To an enthusiastic crowd at World Cafe Live on Thursday night, Foster talked about growing up in the church, watching Hee Haw on television for country flavor, and learning from musicians who played stewing New Orleans funk. With an all-woman band of singing players behind Foster - her cousin Tanya Richardson on bass and fiddle, pal Samantha Banks on drums and spoons - the groove, though tight, tight, tight, was fluid, open, and rousing.

Richardson's bass lines were nearly fretless as Foster, playing acoustic guitar exclusively, let loose a boldly chatty voice not unlike Gladys Knight's mightily nuanced tone. In succession, the trio took on Foster's "Another Rain Song," Lucinda Williams' "Fruits of My Labor," and Los Lobos' "This Time," with each gently swaying tune showing off a brand of joyful epiphany despite lyrics rife with empty pockets and hard loving. "Fruits," in particular, was clever in its use of soaring, soulful musical elements from Sam Cooke's "Change Is Gonna Come" to open up Foster's voice and the band's sound.

Foster's cosmopolitan gospel blues found room for rugged, bumping rhythms ripe with vamping sensuality ("Everlasting Light") and rammy sexuality ("Aim for the Heart"), the latter showing off Foster's voice at full flame.

Her ballads were sweetly romantic.
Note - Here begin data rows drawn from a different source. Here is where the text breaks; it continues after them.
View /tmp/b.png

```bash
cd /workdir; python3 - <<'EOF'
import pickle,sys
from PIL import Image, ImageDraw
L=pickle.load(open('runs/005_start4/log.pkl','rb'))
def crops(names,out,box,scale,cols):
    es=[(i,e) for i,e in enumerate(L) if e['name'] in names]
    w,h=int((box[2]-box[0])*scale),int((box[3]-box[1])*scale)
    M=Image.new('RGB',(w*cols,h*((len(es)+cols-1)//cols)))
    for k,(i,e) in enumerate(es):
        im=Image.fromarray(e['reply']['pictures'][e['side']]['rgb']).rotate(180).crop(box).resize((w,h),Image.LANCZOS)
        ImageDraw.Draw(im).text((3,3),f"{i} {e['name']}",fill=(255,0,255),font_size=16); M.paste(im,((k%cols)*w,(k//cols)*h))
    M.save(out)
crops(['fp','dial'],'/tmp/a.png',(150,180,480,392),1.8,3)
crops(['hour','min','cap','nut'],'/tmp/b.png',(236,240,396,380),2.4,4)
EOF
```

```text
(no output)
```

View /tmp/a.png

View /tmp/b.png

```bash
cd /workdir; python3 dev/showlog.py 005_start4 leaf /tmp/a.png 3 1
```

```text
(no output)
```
A version of June Carter Cash's "Ring of Fire" was low-slung and tender. When things threatened to get slick, the trio moved toward the rustic with Mississippi John Hurt's crusty "Richland Woman's Blues" and Big Maybelle Smith's "Ocean of Tears."

With its flamenco-rocking pulse filled with softly beaten tom-toms and its daring dramatic vocal delivery, "Ocean" was intense, as moving as a child's first teardrop or a succulent kiss.